Carlos Silva, un joueur de basket de 43 ans, n'est pas non plus serein depuis son retour chez lui. "Je ne me sens toujours pas libre, j'ai l'impression que, désormais, ils vont me surveiller davantage (...) j'ai peur", confie-t-il à l'AFP dans sa modeste maison.

Le quadragénaire a été arrêté en août alors qu'il rentrait d'un match dans la capitale. Il raconte comment des hommes armés l'ont obligé à courir nu devant eux, alors qu'il se trouvait en détention préventive. "J'ai cru qu'ils allaient me tuer", dit-il.

Il a été condamné à deux ans de prison pour mise en danger de la vie d'autrui et blocage de route. Lui dit que son seul crime est d'avoir participé à "presque toutes les manifestations" anti-gouvernementales.

Il a passé six mois dans la prison La Modelo, dans l'est de la capitale, avec 130 autres opposants qui, raconte-t-il, sont régulièrement dénudés, insultés, frappés quand ils chantent l'hymne national, devenu le chant de ralliement contre le pouvoir.

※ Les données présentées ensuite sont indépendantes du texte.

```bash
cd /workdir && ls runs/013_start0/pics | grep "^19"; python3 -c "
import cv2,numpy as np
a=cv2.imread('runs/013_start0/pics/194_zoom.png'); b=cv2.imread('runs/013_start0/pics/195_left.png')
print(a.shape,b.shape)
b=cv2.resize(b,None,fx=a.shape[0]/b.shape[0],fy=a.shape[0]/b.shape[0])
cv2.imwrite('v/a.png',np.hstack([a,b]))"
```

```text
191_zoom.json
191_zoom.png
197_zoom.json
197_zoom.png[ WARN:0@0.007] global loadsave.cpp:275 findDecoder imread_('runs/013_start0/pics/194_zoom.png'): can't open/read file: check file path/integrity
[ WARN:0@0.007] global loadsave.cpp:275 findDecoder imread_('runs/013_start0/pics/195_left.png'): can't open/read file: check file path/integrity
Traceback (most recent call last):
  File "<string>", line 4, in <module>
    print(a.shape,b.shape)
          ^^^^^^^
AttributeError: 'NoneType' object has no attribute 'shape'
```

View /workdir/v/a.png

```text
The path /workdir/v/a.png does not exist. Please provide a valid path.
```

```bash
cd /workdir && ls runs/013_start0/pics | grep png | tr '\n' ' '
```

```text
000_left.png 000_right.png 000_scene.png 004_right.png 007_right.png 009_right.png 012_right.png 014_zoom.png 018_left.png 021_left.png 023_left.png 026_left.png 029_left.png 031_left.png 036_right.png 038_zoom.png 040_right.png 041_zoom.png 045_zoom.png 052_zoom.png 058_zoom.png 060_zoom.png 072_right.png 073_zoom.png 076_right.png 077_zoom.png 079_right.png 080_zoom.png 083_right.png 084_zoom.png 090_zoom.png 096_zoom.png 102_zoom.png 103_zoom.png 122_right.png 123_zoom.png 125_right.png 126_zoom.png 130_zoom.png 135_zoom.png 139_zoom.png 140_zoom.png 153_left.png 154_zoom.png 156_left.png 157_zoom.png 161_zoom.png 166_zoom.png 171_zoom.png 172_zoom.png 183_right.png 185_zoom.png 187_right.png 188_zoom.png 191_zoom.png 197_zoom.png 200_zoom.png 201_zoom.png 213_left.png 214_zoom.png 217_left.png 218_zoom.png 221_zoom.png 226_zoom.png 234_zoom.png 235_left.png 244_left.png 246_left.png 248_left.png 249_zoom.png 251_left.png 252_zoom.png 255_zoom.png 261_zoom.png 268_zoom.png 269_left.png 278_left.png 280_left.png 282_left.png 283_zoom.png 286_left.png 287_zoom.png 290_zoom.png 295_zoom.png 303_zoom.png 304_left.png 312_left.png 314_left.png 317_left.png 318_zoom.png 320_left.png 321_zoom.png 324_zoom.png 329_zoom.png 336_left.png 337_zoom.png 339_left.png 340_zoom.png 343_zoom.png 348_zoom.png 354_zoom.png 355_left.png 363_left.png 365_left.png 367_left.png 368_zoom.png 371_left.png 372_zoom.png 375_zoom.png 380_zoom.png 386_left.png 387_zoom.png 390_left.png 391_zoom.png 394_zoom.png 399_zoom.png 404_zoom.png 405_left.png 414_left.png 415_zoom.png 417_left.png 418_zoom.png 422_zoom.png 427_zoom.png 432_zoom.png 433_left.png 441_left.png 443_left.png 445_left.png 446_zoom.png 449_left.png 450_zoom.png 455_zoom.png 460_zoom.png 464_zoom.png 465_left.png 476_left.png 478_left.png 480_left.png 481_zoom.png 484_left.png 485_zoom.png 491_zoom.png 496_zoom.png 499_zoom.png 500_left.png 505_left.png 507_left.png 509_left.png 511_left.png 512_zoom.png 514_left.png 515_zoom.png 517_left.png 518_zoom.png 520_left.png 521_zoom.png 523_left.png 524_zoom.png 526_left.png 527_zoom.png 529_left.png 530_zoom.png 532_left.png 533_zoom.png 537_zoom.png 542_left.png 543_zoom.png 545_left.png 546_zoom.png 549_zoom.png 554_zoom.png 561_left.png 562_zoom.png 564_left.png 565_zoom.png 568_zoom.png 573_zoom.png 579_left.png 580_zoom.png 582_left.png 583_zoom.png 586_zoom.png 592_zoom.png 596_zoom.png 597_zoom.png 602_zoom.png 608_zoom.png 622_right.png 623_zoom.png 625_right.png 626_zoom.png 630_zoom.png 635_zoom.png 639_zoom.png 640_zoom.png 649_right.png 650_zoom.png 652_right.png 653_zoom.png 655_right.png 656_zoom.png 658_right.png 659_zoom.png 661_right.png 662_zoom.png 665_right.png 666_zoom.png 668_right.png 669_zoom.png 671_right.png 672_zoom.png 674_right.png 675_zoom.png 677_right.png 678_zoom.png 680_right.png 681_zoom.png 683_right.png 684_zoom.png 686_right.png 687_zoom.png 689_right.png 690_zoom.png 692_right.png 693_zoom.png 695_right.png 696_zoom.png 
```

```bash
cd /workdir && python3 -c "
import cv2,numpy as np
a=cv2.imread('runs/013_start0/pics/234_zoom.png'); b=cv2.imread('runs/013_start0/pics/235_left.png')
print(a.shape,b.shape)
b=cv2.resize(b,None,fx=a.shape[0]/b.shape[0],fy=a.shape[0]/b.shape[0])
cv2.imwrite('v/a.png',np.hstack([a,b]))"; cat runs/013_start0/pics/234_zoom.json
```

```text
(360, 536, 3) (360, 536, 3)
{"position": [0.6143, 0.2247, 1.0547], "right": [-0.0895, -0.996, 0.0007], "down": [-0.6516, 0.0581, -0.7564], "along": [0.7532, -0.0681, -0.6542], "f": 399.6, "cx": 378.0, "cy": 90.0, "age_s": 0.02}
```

La nourriture est aussi "très mauvaise" et provoque de nombreux problèmes de santé chez les prisonniers.

Carlos Silva dit ne pas croire à la volonté de dialogue du président Daniel Ortega, 73 ans, au pouvoir depuis 2007 et que les opposants accusent d'avoir instauré une dictature.

"C'est un dictateur, il essaie de gagner du temps".